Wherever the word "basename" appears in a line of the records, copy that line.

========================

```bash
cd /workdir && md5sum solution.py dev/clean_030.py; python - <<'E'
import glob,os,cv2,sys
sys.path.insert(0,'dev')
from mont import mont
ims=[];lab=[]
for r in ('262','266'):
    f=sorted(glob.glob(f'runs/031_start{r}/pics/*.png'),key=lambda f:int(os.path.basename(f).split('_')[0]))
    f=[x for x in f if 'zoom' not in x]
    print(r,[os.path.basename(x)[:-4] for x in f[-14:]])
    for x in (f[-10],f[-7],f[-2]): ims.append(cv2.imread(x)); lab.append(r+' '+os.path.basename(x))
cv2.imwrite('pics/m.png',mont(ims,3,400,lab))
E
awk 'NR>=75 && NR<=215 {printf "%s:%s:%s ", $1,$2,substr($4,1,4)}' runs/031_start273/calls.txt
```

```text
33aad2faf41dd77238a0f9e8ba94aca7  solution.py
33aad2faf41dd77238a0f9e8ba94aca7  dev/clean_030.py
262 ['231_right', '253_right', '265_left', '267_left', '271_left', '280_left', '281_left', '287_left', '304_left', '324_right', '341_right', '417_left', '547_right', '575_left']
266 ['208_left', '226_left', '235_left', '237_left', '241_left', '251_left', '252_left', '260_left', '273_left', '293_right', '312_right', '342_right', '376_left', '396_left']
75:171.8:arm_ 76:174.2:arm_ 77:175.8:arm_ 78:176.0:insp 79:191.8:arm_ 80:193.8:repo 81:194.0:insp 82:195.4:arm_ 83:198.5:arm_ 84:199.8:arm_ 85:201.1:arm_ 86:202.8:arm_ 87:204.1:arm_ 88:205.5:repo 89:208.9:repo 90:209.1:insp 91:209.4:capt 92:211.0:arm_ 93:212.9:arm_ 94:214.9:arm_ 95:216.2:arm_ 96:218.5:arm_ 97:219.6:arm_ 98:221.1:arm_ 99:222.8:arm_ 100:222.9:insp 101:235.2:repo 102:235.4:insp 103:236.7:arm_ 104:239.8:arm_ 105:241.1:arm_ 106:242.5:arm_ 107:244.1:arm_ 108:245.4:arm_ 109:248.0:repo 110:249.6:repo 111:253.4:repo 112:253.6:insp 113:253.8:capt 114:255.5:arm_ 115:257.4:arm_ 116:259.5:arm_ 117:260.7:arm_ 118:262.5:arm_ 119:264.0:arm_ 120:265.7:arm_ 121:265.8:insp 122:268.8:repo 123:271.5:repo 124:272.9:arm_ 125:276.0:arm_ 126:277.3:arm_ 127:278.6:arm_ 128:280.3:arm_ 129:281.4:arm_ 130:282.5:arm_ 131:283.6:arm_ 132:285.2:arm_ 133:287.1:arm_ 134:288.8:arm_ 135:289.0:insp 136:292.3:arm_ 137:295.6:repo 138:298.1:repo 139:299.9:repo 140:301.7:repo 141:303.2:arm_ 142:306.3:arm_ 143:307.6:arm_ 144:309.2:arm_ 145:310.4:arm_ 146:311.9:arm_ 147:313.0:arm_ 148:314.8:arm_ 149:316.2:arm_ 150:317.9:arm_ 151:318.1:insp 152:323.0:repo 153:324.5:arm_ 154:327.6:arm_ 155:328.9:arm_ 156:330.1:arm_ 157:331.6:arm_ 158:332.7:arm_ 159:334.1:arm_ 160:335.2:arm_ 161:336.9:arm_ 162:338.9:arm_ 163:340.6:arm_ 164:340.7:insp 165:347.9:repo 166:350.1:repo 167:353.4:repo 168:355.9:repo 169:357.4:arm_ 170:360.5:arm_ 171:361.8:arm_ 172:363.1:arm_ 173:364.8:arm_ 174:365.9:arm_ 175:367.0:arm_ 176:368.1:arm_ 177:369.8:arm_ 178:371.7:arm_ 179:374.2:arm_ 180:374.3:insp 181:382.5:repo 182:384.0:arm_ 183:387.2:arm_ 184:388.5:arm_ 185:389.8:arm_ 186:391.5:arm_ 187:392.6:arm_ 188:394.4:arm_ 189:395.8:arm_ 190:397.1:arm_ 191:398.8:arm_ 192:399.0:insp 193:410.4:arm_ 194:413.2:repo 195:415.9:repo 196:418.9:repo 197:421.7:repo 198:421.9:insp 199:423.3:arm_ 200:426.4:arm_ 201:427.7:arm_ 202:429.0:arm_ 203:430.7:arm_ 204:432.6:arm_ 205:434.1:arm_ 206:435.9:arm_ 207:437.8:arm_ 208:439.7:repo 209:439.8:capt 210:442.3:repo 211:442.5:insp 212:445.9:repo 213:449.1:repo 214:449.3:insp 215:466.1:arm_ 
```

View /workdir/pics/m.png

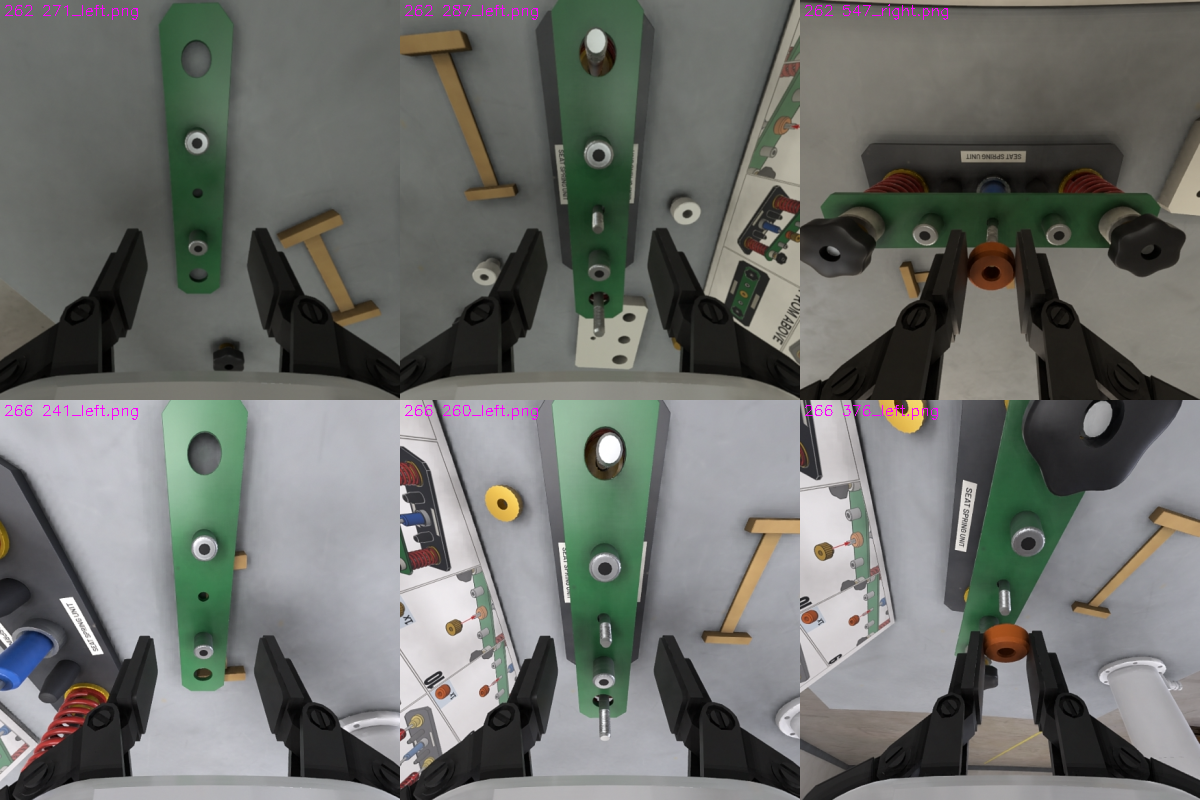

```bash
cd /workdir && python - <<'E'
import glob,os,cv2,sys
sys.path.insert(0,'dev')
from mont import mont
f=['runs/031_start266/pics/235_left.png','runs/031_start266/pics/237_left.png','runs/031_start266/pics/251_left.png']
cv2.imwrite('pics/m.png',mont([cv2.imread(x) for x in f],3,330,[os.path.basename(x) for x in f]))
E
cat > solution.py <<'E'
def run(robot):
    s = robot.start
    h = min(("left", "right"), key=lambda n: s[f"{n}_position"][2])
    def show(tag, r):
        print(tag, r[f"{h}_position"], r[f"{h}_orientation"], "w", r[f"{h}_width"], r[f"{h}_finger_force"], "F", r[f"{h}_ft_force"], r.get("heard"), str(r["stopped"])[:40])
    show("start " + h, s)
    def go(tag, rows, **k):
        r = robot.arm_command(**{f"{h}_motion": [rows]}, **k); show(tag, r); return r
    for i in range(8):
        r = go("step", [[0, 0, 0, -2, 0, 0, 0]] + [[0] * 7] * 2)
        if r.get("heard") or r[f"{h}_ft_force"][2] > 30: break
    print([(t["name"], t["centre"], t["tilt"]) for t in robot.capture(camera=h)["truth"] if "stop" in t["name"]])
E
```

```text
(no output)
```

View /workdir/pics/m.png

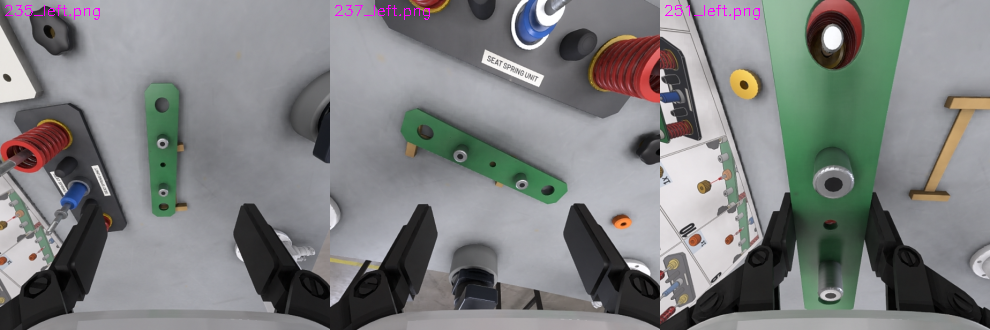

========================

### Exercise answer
    f=sorted(glob.glob(f'runs/031_start{r}/pics/*.png'),key=lambda f:int(os.path.basename(f).split('_')[0]))
    print(r,[os.path.basename(x)[:-4] for x in f[-14:]])
    for x in (f[-10],f[-7],f[-2]): ims.append(cv2.imread(x)); lab.append(r+' '+os.path.basename(x))
cv2.imwrite('pics/m.png',mont([cv2.imread(x) for x in f],3,330,[os.path.basename(x) for x in f]))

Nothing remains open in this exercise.